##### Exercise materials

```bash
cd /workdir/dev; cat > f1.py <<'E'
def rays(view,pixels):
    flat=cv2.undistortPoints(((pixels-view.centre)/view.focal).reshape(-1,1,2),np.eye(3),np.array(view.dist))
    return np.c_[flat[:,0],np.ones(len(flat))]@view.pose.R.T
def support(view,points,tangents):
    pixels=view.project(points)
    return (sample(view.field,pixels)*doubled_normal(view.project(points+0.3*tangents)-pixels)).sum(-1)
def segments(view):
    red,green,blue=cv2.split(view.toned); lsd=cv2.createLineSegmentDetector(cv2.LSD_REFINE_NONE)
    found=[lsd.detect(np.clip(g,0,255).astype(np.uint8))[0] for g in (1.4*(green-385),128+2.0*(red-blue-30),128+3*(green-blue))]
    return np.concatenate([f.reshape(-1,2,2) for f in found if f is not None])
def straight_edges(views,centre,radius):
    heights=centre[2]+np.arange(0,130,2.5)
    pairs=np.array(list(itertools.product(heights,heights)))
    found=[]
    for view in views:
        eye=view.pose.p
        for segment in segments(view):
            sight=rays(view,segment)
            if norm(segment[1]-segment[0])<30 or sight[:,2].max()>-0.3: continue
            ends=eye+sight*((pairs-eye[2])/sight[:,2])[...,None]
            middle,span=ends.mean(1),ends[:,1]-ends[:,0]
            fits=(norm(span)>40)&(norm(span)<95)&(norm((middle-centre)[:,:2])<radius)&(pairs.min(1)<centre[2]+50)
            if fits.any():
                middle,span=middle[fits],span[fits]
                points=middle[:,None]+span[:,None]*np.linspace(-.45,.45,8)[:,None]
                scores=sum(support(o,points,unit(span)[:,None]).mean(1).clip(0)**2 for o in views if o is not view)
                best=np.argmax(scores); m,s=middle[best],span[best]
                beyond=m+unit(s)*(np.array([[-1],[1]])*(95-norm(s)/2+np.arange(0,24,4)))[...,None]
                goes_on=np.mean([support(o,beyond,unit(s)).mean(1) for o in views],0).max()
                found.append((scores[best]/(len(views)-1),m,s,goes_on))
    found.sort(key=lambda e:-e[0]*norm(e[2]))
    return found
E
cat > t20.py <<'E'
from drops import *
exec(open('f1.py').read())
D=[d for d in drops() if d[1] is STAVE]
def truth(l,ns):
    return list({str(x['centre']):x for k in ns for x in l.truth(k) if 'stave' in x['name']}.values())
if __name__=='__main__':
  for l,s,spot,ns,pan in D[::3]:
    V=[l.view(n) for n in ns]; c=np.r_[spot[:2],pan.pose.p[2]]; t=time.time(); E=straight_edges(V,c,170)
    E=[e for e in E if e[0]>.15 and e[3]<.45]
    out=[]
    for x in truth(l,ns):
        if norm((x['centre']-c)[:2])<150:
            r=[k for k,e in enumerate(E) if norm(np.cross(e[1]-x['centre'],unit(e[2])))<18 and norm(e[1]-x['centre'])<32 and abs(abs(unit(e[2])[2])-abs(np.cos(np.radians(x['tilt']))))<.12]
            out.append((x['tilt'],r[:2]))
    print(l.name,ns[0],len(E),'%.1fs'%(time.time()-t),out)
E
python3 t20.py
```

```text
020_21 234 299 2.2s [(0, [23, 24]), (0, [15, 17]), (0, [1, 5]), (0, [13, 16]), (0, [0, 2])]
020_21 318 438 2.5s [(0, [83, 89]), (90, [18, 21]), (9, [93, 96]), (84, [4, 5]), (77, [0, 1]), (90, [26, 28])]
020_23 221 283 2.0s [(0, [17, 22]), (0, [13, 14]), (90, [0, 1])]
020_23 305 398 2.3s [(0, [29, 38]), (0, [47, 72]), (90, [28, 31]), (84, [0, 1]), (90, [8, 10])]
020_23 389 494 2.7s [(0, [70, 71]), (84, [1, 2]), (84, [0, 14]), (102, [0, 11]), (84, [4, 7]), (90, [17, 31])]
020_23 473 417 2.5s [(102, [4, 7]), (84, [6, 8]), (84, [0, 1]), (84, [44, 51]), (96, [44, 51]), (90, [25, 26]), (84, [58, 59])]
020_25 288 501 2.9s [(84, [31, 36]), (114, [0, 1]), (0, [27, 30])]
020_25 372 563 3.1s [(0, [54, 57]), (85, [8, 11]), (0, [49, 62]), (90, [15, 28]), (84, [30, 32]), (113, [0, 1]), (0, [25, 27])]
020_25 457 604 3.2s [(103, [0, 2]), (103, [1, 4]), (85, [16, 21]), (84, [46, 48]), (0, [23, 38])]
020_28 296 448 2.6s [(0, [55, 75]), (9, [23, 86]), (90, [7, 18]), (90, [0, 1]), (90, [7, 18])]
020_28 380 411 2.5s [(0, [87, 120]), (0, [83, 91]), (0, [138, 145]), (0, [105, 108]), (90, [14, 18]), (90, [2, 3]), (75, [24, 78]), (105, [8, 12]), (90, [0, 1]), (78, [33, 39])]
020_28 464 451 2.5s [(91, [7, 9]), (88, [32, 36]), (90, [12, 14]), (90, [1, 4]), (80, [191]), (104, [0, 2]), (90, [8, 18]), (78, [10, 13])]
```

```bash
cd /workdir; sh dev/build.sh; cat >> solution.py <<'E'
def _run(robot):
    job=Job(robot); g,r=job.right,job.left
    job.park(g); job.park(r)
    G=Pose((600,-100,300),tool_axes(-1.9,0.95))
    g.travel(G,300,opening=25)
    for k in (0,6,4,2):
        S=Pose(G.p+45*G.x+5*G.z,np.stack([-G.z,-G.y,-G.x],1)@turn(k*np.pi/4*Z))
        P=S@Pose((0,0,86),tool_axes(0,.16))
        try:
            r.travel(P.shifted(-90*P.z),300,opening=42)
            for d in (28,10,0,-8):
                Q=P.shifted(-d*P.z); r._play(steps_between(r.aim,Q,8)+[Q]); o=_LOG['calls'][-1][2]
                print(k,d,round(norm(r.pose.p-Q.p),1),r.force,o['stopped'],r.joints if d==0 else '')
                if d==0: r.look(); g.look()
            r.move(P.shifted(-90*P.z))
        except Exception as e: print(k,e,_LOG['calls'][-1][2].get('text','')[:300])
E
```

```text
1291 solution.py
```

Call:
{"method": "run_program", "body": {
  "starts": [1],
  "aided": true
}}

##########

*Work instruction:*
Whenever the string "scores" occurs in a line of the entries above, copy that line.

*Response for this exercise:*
                scores=sum(support(o,points,unit(span)[:,None]).mean(1).clip(0)**2 for o in views if o is not view)
                best=np.argmax(scores); m,s=middle[best],span[best]
                found.append((scores[best]/(len(views)-1),m,s,goes_on))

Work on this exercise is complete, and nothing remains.